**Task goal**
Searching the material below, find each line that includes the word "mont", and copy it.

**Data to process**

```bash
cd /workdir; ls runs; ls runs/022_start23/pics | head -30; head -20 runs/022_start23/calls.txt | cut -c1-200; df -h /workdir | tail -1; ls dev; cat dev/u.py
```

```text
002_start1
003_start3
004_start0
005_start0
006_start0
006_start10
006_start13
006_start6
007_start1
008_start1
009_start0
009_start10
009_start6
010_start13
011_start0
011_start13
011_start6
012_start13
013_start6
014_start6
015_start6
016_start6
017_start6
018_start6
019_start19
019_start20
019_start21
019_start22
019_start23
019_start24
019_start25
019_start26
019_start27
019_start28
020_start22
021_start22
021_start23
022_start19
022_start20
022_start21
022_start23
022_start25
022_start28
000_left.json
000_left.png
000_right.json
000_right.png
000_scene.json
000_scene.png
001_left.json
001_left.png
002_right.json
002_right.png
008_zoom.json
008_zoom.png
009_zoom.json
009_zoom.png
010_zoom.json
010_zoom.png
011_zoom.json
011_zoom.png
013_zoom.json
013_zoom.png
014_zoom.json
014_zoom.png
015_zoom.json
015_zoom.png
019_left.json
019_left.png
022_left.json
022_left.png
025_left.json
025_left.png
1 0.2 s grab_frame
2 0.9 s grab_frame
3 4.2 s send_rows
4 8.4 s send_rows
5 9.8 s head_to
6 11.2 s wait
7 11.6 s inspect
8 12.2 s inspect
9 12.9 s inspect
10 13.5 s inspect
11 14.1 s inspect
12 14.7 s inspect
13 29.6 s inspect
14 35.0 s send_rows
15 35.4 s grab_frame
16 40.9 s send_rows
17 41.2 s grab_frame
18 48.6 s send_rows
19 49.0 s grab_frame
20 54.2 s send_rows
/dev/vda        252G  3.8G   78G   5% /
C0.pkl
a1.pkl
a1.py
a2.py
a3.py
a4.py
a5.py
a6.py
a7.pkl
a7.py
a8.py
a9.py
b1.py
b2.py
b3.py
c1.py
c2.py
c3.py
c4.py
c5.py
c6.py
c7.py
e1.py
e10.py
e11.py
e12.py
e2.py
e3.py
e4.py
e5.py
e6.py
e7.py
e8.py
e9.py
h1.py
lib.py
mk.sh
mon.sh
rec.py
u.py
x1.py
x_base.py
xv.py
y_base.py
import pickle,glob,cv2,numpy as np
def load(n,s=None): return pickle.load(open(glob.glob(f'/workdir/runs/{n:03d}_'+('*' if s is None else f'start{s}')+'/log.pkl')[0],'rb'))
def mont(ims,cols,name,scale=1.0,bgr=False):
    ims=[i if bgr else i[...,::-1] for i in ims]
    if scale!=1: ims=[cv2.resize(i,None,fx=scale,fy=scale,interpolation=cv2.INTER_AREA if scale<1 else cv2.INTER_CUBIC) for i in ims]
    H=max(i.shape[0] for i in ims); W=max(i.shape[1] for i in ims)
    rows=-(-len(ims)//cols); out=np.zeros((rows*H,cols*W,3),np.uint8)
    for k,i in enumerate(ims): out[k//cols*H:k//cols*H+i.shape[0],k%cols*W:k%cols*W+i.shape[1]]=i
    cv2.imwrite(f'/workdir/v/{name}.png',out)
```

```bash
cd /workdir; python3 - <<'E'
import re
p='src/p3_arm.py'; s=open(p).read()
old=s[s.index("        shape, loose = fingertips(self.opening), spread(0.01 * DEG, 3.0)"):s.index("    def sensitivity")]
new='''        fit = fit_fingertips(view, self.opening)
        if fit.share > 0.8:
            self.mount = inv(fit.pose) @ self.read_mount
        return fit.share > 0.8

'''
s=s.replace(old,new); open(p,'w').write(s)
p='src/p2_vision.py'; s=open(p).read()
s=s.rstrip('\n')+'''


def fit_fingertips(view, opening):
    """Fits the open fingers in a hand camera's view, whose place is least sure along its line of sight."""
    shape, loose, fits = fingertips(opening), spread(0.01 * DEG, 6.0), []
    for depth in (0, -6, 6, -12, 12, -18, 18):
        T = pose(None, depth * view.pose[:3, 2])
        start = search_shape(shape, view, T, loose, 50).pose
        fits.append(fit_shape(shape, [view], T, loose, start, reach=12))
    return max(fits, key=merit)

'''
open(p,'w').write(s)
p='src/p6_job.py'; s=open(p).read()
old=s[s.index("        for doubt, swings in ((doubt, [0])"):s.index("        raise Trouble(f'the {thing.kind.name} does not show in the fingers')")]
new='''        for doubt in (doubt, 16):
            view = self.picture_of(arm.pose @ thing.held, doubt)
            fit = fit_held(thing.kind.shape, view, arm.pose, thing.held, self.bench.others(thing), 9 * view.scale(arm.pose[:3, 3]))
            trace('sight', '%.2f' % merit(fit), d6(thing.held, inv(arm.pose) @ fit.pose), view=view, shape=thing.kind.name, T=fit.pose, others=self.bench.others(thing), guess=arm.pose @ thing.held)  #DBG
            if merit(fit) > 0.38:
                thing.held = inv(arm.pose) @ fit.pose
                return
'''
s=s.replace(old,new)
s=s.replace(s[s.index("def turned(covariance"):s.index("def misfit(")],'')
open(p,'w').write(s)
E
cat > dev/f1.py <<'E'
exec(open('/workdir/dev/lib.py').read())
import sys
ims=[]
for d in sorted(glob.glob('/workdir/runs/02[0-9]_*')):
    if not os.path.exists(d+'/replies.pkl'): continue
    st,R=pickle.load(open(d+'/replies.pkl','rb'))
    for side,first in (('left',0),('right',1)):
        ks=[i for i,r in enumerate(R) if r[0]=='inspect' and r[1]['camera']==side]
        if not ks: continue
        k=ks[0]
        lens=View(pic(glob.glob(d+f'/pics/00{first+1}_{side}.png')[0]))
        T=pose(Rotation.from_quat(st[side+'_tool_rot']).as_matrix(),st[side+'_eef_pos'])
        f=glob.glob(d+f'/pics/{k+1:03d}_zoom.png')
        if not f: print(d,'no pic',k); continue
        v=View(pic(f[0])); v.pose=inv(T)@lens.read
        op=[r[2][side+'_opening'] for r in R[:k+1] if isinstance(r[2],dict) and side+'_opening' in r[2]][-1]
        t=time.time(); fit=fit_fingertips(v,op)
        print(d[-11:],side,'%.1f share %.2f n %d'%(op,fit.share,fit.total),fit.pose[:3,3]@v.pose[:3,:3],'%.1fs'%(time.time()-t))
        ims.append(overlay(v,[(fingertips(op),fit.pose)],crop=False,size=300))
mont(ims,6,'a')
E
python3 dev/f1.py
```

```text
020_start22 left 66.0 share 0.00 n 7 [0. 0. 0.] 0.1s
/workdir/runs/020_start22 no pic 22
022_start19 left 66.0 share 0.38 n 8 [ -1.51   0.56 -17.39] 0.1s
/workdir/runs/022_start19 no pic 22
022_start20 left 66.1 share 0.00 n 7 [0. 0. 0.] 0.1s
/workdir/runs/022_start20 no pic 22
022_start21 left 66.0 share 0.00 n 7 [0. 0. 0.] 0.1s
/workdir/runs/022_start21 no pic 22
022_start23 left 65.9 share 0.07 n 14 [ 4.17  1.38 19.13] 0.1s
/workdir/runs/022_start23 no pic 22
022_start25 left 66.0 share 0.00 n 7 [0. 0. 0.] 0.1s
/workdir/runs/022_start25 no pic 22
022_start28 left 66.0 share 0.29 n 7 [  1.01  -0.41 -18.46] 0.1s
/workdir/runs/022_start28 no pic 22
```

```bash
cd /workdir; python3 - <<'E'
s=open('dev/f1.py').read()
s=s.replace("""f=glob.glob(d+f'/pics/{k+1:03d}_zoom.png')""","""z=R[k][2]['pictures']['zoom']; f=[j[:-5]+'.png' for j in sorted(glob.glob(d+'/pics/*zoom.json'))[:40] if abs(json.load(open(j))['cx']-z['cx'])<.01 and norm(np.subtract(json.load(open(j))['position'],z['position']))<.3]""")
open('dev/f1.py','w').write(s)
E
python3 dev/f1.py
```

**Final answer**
def mont(ims,cols,name,scale=1.0,bgr=False):
mont(ims,6,'a')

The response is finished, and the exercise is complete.